“我家大人说了,这一年马上就要到头了,大家伙儿镇守边疆都辛苦了。后日,恰逢我家千户大人的四十寿辰,特意在府中备下了几桌薄酒,想请总旗大人您务必赏光,过去热闹热闹。”
他一边说着,一边用眼角的余光飞快地扫视着这间虽然简陋,却打扫得异常干净,并且充满了肃杀之气的屋子,以及顾昭身后,那几名如同雕塑般静立的、目光锐利如刀的亲兵,心中没来由地,便是一阵发紧。

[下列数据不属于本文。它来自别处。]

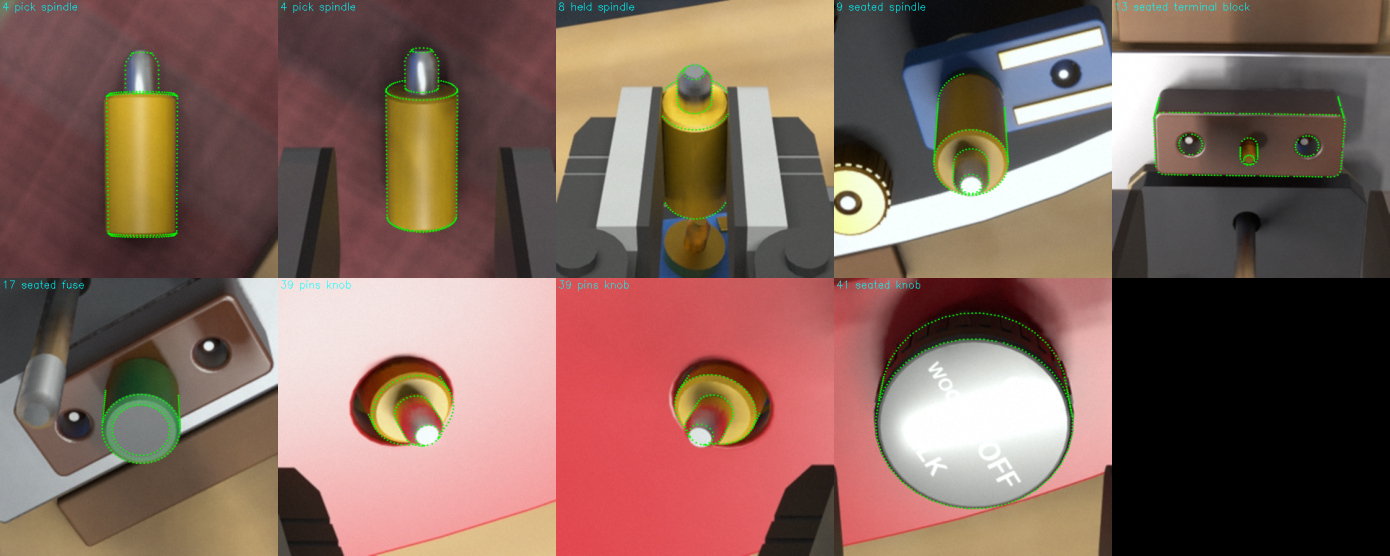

“届时呢,咱们青山堡内,有头有脸的各级军官,管事的大人们,都会到场。我家大人说了,之前呢,大家伙儿之间,可能……可能是有那么一点点的小误会,正好,趁着这个机会,大家坐下来,喝杯酒,把话说开了,亲近亲近。往后,这青山堡的安宁,还得仰仗顾总旗您,多多费心呢!”
这番话说得,是何等的滴水不漏,何等的“情真意切”!
将一场充满了杀机与阴谋的宴会,说成了一次冰释前嫌、增进感情的“团建”,仿佛他家主子,真的是一位心胸宽广、顾全大局的仁厚长者一般。
顾昭接过那封,散发着廉价墨香的烫金请柬,没有立刻打开,只是用手指,轻轻地,摩挲着那微凸的、粗糙的烫金字体,脸上,看不出丝毫的表情。
“有劳管家,亲自跑这一趟了。” 他淡淡地说道,“回去告诉你家大人,就说他的美意,顾某心领了。后日,定当准时赴宴,为千户大人,贺寿。”
得到了肯定的答复之后,那管家如蒙大赦,又说了几句毫无营养的客套话,便忙不迭地,躬身告退,仿佛多在这个地方,待上一秒钟,都会被那股无形的杀气,给冻成冰雕一般。
看着管家那几乎是落荒而逃的背影,一直紧绷着脸的王五,终于,忍不住了!
他“呸”的一声,朝着地上,吐了一口唾沫,瓮声瓮气地说道:
“鸿门宴!大人!这老小子,肚子里憋着的,肯定不是什么好屁!这明摆着,就是一场鸿门宴啊!咱们可千万不能去!谁知道他在那府里,埋伏了多少刀斧手?!”
王五的观点,简单,直接,也代表了在场大多数人的心声。
然而,坐在一旁,始终在用一块油布,小心翼翼地,擦拭着一杆鸟枪零件的孙元化,却缓缓地,抬起了头。他那张饱经风霜的脸上,露出了一丝与他年龄不符的、睿智的深沉。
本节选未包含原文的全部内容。